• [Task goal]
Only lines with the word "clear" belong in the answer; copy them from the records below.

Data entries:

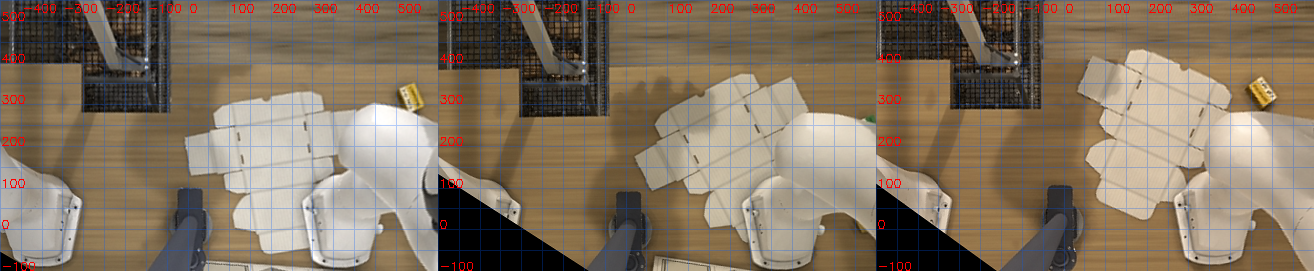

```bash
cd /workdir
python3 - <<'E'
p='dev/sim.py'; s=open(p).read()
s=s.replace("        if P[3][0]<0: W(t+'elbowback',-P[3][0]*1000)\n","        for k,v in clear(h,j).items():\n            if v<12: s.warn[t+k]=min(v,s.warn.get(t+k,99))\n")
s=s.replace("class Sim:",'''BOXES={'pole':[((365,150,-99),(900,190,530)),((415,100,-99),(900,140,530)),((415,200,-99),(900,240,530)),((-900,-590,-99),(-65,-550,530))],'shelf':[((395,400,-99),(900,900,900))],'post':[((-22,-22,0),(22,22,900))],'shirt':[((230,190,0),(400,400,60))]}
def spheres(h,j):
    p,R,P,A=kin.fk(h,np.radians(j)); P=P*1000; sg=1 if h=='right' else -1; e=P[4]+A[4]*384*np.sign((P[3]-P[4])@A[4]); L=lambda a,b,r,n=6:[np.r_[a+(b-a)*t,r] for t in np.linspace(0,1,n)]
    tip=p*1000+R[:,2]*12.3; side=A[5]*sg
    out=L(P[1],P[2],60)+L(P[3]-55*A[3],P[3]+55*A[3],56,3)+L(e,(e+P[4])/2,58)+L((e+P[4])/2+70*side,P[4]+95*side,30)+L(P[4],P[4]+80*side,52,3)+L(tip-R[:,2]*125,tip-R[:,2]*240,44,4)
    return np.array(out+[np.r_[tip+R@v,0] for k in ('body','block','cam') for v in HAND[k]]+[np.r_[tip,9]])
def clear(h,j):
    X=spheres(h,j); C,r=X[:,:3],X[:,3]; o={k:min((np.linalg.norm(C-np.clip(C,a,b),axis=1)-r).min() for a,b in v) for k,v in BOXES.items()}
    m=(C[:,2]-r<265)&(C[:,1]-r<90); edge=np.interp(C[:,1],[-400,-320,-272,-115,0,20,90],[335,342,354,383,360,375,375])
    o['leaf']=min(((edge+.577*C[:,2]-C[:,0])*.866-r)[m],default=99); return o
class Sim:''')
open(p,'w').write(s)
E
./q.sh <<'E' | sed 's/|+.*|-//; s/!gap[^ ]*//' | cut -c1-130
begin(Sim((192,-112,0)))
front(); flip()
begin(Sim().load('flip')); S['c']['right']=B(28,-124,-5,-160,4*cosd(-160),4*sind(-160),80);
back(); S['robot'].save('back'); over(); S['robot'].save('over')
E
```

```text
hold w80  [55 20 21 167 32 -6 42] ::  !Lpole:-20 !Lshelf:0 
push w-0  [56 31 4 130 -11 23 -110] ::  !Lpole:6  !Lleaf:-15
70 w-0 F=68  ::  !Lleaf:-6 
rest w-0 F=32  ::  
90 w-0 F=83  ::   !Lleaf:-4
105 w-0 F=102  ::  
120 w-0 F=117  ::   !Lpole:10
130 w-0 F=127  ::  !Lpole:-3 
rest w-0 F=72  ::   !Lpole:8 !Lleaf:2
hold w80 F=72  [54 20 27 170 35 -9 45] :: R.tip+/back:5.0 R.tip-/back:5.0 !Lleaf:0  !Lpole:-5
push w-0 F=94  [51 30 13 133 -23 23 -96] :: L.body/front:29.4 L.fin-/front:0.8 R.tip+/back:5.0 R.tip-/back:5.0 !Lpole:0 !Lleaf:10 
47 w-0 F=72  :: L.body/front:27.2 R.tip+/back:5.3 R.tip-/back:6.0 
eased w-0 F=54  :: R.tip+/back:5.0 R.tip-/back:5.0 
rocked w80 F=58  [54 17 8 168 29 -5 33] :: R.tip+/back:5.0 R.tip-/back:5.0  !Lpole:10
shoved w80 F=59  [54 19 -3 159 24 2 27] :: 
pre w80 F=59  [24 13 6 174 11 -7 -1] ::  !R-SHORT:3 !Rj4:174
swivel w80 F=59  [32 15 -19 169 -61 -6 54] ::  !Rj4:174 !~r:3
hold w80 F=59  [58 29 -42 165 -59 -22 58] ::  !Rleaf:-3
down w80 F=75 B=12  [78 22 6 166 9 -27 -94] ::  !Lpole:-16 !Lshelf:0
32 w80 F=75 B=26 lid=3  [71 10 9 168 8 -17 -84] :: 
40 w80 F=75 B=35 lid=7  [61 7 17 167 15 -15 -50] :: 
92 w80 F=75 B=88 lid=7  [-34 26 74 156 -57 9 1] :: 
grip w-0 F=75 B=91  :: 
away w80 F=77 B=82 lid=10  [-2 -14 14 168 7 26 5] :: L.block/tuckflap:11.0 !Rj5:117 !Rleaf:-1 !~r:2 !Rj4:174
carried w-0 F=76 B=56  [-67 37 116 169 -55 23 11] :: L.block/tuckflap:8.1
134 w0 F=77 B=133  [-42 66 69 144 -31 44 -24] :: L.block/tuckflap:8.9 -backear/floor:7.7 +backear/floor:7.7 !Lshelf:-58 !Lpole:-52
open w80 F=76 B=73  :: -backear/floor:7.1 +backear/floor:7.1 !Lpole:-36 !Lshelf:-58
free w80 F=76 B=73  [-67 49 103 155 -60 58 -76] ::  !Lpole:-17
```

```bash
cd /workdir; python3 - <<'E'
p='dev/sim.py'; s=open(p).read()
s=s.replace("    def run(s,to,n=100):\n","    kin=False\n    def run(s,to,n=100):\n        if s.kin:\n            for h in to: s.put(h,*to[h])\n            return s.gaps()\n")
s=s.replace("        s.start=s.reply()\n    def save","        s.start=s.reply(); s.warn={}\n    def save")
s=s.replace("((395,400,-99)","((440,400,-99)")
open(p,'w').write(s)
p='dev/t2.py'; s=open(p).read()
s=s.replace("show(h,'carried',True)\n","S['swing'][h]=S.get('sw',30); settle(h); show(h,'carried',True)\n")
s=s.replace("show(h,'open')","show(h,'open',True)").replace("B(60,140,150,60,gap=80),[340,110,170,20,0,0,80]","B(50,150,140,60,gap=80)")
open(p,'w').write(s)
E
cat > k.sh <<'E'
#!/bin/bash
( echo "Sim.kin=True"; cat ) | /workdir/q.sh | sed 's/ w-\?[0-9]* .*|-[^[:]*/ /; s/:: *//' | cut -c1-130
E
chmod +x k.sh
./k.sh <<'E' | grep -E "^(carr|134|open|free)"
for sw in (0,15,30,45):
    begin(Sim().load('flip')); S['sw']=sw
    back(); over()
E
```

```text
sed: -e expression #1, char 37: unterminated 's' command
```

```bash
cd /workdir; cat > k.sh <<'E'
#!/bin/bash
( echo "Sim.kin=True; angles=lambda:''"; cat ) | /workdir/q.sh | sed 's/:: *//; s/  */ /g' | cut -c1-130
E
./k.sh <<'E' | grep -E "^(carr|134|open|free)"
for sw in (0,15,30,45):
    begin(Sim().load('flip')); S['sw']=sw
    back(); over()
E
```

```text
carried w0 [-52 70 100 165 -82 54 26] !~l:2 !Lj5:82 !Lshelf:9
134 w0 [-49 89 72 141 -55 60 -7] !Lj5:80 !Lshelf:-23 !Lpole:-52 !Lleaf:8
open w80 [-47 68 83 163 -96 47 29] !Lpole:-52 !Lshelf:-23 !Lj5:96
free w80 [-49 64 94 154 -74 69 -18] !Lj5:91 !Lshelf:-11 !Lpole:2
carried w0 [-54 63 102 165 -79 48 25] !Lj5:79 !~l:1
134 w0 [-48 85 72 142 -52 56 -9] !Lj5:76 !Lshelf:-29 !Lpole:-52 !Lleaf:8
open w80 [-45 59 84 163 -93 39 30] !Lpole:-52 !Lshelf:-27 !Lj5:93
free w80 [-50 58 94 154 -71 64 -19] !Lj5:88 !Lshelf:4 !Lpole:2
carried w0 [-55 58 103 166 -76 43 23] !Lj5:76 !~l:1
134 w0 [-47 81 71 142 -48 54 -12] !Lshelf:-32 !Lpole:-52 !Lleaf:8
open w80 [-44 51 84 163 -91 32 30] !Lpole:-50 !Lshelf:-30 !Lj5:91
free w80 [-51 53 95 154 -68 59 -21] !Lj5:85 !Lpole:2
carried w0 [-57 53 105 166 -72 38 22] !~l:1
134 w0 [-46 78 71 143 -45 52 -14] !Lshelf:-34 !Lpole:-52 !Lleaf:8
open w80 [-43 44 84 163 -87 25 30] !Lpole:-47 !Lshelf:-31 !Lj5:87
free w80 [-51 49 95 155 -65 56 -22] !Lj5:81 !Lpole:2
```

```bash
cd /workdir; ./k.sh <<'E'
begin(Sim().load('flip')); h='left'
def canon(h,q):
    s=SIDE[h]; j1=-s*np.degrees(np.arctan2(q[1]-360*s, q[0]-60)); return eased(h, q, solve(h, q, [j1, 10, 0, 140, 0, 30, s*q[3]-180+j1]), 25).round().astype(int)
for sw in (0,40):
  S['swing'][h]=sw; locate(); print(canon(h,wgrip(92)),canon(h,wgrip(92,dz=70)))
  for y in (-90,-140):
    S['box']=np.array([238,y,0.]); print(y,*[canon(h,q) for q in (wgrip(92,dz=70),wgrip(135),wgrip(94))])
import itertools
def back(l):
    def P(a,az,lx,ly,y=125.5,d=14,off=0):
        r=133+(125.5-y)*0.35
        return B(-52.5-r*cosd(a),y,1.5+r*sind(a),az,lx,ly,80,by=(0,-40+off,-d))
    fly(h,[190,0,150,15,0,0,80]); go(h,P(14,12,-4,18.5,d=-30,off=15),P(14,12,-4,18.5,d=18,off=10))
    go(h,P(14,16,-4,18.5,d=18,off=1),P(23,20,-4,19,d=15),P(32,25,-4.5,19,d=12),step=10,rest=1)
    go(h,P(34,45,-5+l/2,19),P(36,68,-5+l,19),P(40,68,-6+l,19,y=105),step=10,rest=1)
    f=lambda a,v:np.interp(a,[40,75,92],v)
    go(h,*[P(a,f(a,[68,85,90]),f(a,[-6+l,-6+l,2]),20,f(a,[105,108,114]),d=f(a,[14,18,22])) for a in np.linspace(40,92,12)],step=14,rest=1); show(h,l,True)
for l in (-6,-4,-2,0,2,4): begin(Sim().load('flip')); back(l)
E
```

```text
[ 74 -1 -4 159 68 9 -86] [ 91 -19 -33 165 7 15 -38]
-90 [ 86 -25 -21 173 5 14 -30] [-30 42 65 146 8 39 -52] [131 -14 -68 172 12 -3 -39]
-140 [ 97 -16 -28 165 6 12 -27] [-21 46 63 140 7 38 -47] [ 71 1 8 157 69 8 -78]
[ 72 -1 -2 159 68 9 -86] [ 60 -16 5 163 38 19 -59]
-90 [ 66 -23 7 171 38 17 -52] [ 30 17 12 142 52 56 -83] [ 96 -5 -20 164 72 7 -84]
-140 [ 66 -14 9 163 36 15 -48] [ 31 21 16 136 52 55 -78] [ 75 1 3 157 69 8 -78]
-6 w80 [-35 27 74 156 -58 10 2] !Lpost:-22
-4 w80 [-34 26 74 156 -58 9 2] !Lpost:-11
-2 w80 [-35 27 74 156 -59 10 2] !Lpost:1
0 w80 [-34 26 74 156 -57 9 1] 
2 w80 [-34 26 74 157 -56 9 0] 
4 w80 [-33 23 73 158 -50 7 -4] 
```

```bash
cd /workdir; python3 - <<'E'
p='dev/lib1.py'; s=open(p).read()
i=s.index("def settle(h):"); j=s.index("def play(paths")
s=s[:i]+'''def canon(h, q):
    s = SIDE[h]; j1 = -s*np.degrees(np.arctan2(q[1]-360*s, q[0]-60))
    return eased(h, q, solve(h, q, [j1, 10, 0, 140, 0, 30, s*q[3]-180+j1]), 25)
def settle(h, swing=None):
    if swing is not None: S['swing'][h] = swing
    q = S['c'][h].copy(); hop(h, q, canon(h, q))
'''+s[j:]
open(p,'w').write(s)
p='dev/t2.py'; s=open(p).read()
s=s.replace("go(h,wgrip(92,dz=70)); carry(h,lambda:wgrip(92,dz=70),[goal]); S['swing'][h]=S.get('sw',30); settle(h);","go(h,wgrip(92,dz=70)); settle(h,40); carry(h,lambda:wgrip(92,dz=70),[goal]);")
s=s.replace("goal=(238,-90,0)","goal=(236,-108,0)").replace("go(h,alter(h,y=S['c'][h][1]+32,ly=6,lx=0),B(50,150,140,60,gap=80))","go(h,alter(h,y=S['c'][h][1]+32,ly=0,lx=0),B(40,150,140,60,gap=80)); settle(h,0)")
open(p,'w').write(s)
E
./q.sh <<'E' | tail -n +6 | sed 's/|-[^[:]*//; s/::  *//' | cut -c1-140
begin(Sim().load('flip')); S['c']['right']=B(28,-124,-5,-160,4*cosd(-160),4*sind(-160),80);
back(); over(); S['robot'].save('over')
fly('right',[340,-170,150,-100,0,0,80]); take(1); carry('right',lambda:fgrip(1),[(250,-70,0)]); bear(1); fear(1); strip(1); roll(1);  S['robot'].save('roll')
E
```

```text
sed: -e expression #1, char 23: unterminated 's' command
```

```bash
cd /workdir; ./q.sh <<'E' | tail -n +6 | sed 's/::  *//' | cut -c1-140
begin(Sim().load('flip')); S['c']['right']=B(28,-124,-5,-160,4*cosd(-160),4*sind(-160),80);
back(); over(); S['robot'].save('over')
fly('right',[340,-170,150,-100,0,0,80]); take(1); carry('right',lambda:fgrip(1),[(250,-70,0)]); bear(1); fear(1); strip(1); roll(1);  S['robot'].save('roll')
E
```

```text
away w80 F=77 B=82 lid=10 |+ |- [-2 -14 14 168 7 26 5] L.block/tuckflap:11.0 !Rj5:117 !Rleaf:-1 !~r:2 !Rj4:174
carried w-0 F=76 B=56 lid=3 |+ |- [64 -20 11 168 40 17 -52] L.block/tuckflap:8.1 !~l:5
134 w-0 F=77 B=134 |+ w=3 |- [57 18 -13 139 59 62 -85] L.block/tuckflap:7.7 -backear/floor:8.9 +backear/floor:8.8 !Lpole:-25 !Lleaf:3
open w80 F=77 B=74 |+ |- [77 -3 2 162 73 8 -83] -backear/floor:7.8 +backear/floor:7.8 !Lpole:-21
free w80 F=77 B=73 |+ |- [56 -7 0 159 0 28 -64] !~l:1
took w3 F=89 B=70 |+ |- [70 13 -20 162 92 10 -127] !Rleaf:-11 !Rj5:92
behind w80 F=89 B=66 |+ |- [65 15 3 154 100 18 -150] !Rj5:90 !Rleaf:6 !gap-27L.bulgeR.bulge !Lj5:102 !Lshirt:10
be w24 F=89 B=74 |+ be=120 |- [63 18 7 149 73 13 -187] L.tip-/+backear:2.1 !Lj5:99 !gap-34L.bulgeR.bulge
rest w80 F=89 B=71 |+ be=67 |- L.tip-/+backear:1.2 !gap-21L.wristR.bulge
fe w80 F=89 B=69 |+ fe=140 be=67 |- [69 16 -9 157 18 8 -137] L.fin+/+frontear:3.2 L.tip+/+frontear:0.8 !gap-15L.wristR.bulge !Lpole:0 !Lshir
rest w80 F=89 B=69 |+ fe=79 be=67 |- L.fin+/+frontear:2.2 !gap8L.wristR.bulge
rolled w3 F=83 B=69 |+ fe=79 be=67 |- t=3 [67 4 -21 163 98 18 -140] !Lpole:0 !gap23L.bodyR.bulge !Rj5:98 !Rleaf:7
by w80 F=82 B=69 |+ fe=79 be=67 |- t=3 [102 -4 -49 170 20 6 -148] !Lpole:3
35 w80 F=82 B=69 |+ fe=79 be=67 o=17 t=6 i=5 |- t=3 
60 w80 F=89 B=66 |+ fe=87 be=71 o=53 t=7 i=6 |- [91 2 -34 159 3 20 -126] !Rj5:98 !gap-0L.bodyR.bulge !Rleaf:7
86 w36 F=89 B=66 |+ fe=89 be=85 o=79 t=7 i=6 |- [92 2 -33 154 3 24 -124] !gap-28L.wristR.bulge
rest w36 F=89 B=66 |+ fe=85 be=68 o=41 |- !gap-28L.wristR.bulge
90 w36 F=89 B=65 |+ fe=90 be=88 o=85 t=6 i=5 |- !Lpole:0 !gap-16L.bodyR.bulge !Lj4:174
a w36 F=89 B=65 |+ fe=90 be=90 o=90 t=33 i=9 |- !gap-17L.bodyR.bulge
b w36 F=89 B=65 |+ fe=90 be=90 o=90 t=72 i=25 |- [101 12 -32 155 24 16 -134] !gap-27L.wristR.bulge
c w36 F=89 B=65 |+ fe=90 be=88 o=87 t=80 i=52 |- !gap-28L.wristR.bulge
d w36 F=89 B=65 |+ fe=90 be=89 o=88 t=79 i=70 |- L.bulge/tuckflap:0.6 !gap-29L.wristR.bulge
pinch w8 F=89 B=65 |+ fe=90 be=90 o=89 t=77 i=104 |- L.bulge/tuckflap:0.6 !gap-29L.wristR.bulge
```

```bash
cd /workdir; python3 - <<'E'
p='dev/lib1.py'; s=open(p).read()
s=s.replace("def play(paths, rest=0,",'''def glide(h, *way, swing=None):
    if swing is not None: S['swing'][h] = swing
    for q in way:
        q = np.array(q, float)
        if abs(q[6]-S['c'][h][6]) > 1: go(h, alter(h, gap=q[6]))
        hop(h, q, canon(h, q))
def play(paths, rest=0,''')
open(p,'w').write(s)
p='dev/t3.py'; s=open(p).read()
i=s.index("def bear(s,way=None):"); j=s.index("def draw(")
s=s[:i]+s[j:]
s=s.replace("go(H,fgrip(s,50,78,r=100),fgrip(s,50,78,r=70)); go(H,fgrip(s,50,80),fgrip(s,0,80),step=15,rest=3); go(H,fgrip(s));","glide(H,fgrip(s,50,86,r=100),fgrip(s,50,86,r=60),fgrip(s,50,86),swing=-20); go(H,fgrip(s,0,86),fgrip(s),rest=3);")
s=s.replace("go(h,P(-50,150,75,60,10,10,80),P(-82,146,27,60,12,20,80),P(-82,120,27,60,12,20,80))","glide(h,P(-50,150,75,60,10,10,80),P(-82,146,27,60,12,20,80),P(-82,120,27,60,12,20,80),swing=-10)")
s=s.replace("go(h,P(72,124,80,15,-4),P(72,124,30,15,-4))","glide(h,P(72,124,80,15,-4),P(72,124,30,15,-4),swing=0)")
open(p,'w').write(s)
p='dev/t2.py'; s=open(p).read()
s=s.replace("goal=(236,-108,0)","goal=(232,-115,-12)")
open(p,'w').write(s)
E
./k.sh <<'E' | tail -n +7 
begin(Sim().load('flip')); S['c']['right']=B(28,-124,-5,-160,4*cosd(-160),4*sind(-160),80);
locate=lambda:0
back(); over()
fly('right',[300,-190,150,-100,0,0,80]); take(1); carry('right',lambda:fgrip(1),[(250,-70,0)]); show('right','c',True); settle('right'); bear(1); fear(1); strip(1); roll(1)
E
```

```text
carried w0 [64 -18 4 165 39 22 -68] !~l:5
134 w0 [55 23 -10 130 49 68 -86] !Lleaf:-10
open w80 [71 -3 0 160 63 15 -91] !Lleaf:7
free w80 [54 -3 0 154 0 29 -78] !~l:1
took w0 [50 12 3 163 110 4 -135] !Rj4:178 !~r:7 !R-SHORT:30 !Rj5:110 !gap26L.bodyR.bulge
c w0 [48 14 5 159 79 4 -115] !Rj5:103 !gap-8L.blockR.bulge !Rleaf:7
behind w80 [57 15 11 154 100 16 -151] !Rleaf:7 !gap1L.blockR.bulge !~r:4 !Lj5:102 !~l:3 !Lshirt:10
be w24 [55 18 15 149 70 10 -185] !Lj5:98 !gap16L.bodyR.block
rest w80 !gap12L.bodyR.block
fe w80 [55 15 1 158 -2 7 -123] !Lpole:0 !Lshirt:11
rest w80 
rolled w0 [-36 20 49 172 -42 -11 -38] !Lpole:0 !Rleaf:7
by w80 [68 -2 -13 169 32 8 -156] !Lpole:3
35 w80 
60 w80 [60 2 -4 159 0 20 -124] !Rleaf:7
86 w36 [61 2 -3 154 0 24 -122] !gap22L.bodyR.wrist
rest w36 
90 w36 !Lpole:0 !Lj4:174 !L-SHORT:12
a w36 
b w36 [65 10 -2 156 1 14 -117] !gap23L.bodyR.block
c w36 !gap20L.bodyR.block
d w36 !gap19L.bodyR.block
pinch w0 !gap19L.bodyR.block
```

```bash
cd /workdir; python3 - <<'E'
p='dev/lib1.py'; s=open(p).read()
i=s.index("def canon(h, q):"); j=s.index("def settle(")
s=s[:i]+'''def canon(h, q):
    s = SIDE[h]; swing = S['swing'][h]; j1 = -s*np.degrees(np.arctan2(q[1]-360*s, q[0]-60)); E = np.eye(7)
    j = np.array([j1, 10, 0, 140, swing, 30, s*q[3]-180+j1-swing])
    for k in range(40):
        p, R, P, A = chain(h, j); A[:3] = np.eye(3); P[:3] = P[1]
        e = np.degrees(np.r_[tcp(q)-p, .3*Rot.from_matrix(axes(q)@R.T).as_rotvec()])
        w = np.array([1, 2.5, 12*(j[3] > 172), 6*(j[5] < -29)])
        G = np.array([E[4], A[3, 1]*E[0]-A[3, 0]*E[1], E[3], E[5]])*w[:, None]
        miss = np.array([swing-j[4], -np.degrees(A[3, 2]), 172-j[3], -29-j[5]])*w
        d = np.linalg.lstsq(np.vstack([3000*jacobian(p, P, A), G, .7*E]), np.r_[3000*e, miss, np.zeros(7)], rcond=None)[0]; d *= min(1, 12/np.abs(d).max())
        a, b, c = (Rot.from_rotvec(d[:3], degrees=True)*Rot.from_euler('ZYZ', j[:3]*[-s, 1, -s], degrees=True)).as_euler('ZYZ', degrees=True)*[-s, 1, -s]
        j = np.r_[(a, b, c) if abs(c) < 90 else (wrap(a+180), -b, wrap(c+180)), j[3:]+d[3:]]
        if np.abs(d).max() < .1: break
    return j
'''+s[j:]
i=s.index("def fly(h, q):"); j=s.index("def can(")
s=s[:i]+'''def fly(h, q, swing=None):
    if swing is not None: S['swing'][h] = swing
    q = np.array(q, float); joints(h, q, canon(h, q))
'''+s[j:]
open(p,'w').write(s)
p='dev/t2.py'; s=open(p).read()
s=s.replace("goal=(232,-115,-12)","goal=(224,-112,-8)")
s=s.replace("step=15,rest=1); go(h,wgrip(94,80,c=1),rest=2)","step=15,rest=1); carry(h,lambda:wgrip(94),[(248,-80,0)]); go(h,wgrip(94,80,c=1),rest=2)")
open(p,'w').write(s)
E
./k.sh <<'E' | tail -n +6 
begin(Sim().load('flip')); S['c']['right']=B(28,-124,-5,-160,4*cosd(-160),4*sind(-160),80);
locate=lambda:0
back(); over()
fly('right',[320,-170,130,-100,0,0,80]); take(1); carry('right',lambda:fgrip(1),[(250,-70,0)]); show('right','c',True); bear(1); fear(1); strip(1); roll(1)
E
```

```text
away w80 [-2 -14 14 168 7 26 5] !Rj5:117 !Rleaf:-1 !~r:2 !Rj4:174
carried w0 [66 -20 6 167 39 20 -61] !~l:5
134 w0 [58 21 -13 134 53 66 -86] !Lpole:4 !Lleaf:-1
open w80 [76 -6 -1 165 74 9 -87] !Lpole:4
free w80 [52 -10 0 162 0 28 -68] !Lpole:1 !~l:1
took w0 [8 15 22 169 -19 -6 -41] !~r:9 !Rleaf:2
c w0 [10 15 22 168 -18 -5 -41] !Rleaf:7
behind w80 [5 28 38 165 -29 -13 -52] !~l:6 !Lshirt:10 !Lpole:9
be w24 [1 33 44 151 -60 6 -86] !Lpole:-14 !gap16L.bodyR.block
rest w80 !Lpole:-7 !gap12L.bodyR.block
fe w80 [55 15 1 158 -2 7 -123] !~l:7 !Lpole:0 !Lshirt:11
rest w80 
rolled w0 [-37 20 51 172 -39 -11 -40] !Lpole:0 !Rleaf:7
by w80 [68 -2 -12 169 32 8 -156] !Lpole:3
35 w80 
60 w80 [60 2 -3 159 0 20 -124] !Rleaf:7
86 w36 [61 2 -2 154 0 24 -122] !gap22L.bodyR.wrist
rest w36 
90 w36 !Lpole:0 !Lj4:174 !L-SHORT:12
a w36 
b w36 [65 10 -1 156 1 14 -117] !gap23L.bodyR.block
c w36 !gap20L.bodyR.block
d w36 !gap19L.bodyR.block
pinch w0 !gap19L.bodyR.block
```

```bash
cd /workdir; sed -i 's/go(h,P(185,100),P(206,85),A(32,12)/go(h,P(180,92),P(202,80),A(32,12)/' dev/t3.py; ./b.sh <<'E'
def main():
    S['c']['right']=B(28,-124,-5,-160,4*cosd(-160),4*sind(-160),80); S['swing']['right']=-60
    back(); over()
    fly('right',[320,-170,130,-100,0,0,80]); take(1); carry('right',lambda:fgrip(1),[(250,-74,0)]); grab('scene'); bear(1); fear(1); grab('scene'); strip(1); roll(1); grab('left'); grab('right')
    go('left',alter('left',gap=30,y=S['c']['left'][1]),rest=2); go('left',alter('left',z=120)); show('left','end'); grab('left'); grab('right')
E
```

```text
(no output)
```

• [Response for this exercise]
s=s.replace("        if P[3][0]<0: W(t+'elbowback',-P[3][0]*1000)\n","        for k,v in clear(h,j).items():\n            if v<12: s.warn[t+k]=min(v,s.warn.get(t+k,99))\n")
def clear(h,j):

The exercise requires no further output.